- AOOSTARS NEX395 has the power but the cooling system is still a complete mystery
- RADEON 8060S beats RX 7600 XT in specifications, making external GPU -pairing confusing
- Without oculink, egpu-dock probably suffers large bottlenecks in tasks in the real world
The Aoostar NEX395 is the latest in a growing field of AI-focused mini-PCs that come in a cash-like house that departs from the more common designs found in the segment.
The company says the NEX395 uses AMDS flagship Strix Halo Processor, a 16-core, 32-tray chip with boost speeds up to 5.1 GHz.
It includes 40 Rona 3.5 calculation units and seems to support up to 128 GB of memory, probably LPDDR5X considering the compact house.
Memory capacity matches rivals but the most important hardware information is missing
This memory level is in line with other Mini -PCs targeting AI development work, especially those involving large language models.
However, no details of storage, cooling or motherboard layout have been confirmed.
The device looks more like an oversized SSD cabinet or an external GPU dock than a full desktop system.
Its slim, rectangular, vent-heavy design deviates completely from the usual cube or nuk-style mini-PCs.
Keeping it in your palm feels more like grabbing a chunky powerbank or a Mac mini-cutting in half certainly not what you would expect from a 16-core AI work station.
The layout makes you question where the thermal ceiling height or upgradable internally even fits.
Aoostar NEX395 includes an integrated Radeon 8060S GPU, part of Ryzen AI Max+ 395 APU.
However, it also sells an external EGPU cabinet with Radeon RX 7600 XT.
Given that the integrated GPU already offers a newer architecture and more calculated devices than the RX 7600 XT, the use case for pairing is the two unclear.
The NEX395 also does not appear to support high-speed GAPPU connection as an oculink, which would limit bandwidth to external graphics support.
Selection of port includes double Ethernet ports, four USB-A ports, USB-C, HDMI and DisplayPort outputs along with a dedicated power input, suggesting dependence on an external power wall.

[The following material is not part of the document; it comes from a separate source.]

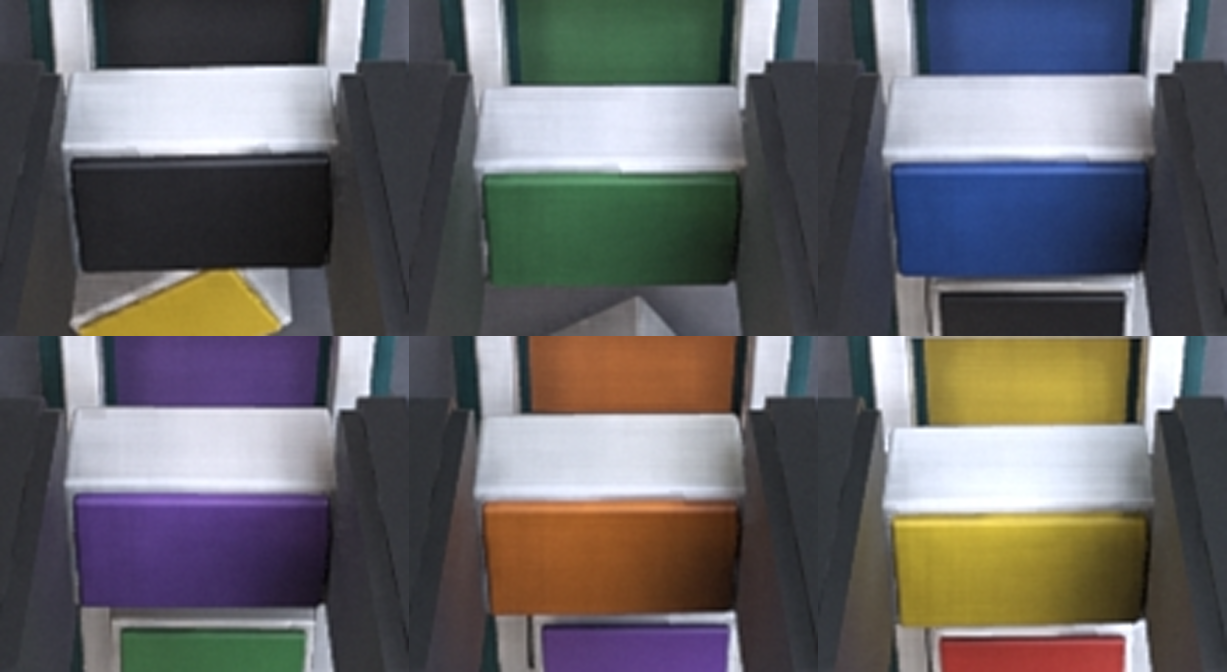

Without confirmed thermal design or sustained performance metrics, it is unclear whether this system can work reliably in roles, usually filled in by the best workstations -PC or best business -PC settings.
Unfortunately, the price information for NEX395 is currently unavailable.
Given the $ 1500- $ 2000 interval of comparable models such as HP Z2 Mini G1A and GMKTEC EVO-X2, Aoostar’s model is probably not cheap.